Train Thoughts – Dog and Husband Edition

Raise your hand if this long weekend took all the initiative out of you?

HAND RAISED!

It is summer in my head and all I want to do is play outside, wear flip flops, eat pudding pops and in general, shirk responsibilities. Alas, I am 35, not 3 or 5, so I need to do something productive every now and then. Forming a fully thoughtout blog post just isn’t in the cards quite yet, so I thought I’d bring back Train Thoughts. I haven’t done this in awhile. Enjoy!
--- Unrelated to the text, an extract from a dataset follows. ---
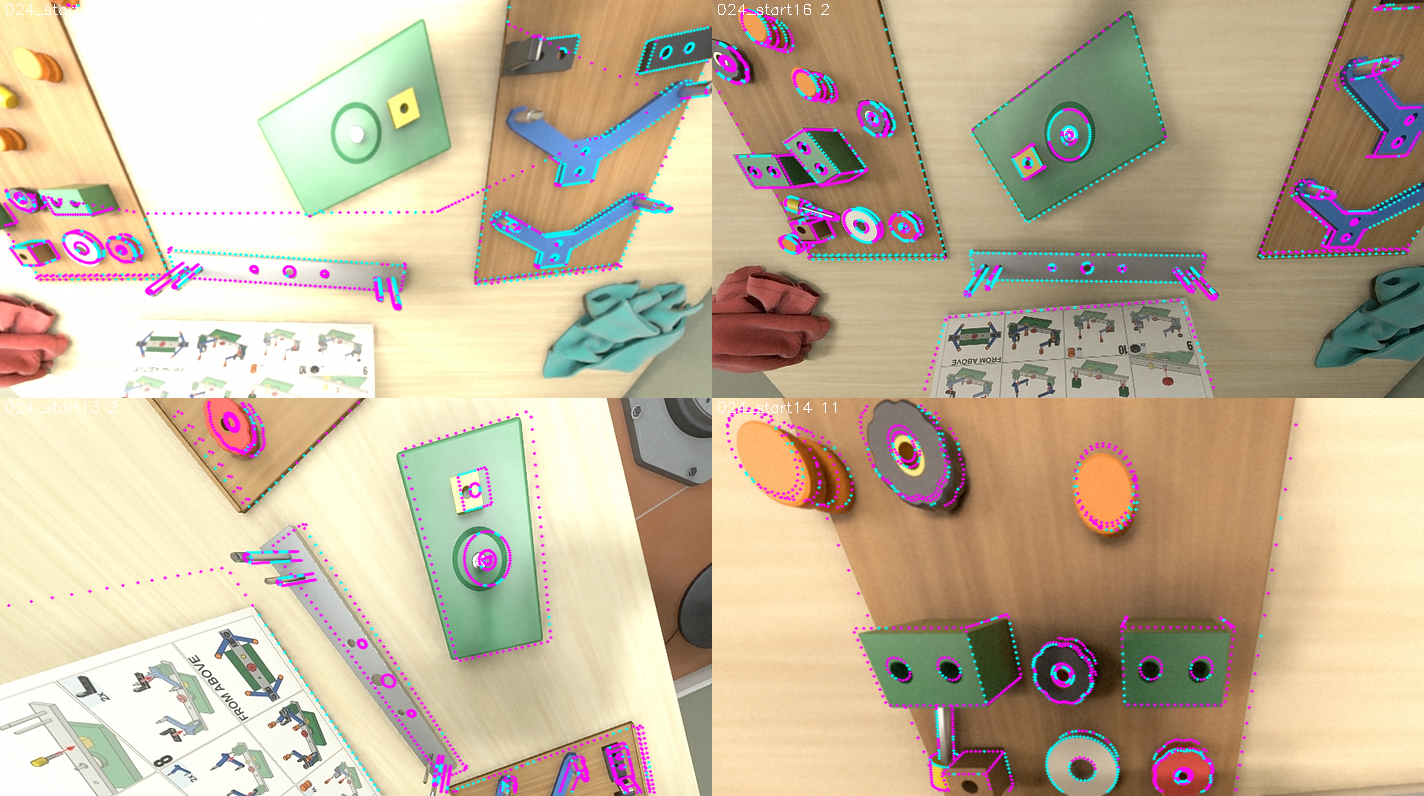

Noah1. A bunch of y’all asked about Noah due to my passive aggressive Facebook notes about dying dogs last week. As a reminder, little dude has degenerative myelopathy. He’s shown symptoms for over a year, but it’s gotten pretty bad in the last month or so. Early last week, he was really dragging his hind end, so I started getting nervous. (And by nervous, I mean full-fledged basketcase.) Over the five days since, he’s improved and is mostly hoping around on 3.5 legs or so.

Of course I’ve spent too much time reading conversation boards and online articles about the topic, which got me worried that we wouldn’t know when was the right time to put Noah down. My only lifeboat came in the form of this article that told me to write down the five things he loves to do the most and decide how many of those things does he has to do every day to have a good quality of life.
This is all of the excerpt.